Worrying about shunt or under-voltage trips in low voltage breakers is rather moot since those trips are seldom used in those breakers.

In low voltage, there is generally a circuit (relay or contactor) where the motor will run when it is powered. If the protection is simple, then it's most likely as Bill noted - an overload with a N/C contact that opens on trip. If the protection is a electronic, more complex relay, then it will likely have a N/O contact that is powered-closed when the relay is happy and opens when the relay trips or fails.

In higher voltage switchgear, it's typical to see a circuit with 2 coils. Energize one coil and the breaker closes. Energize another coil and breaker opens. These circuits require N/O contacts for the protection, so the protection relay generally uses N/O contacts.

An example of using so called "fail-safe" circuits would be when a protection relay drives an intermediate control relay. Make the protection relay contact N/C during normal operation so the control relay coil is powered. Then, if the protection relay contact or wiring to the control relay coil fail the circuit powers-off and "fails safe"
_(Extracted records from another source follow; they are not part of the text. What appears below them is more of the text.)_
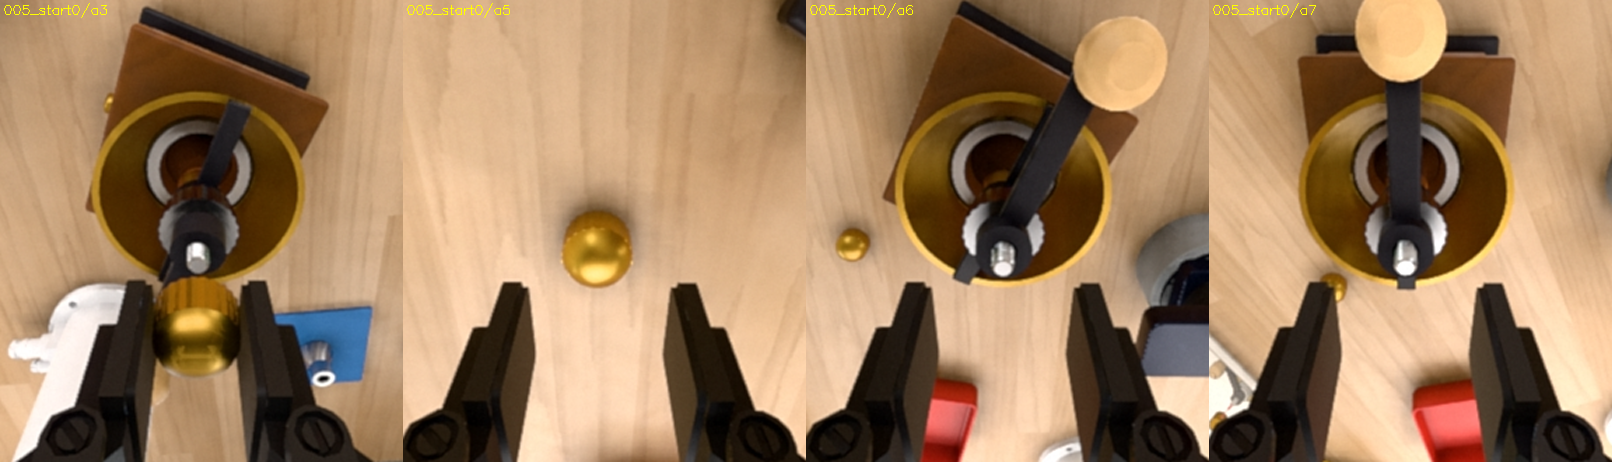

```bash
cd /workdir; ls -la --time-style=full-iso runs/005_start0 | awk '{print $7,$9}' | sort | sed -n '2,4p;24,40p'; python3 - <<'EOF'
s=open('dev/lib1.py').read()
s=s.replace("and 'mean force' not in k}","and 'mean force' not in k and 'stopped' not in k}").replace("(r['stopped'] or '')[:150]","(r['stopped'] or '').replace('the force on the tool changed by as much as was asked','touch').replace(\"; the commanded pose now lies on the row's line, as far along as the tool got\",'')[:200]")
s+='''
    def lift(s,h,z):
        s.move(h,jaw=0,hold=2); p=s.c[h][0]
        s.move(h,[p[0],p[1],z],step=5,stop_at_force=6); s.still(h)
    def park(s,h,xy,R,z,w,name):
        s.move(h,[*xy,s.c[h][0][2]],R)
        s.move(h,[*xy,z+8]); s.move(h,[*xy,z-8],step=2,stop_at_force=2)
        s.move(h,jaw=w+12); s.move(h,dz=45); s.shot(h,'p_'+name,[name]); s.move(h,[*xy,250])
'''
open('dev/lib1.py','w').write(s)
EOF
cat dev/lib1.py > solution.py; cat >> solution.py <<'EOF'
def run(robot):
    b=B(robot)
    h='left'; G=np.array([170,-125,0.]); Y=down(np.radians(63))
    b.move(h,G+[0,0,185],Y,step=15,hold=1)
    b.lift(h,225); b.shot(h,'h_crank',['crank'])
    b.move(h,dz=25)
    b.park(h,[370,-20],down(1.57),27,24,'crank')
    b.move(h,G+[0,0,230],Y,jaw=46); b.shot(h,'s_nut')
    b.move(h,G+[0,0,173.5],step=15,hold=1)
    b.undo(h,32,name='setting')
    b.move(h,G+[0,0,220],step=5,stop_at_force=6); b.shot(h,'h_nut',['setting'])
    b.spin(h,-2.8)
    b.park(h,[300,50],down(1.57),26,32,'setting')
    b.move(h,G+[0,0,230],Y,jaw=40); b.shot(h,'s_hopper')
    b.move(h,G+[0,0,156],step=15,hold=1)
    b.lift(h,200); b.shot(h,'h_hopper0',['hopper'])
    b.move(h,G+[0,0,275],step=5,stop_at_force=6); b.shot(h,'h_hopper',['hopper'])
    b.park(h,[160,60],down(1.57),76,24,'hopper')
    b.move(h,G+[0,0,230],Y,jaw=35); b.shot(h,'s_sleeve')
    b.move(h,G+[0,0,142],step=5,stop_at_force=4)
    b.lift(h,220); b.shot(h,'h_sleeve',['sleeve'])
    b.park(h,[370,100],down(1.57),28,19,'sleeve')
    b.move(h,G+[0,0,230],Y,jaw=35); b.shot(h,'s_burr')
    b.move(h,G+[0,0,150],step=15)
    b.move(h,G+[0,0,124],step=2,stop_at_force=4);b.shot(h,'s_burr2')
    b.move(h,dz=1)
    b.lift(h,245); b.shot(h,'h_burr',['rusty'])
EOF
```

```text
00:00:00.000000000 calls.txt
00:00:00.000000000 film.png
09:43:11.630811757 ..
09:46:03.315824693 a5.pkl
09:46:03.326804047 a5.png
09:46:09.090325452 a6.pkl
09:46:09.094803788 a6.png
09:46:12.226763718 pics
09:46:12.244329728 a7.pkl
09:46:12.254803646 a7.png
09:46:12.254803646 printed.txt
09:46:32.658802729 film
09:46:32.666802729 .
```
At the end of the day, the OP really needs to post more details if expecting a better answer related to a specific application.

 

[itsmoked]

Like your concise answer Hutz.

Keith Cress
kcress -

http://www.flaminsystems.com

 

[buzzp]

Clearly, there is some confusion as to what constitutes a NO and a NC contact. NO, is one that remains open if no power is applied to it. A NC remains closed with no power applied. You pick the contact that is best for your application. Motor controls typically use a NO contact - everything good, close the contact. Protective device fails or equipment faults, the contact opens. In the power industry, things are typically done the opposite way due to regular attention and testing (no one wants to shut down a power plant because a relay fails).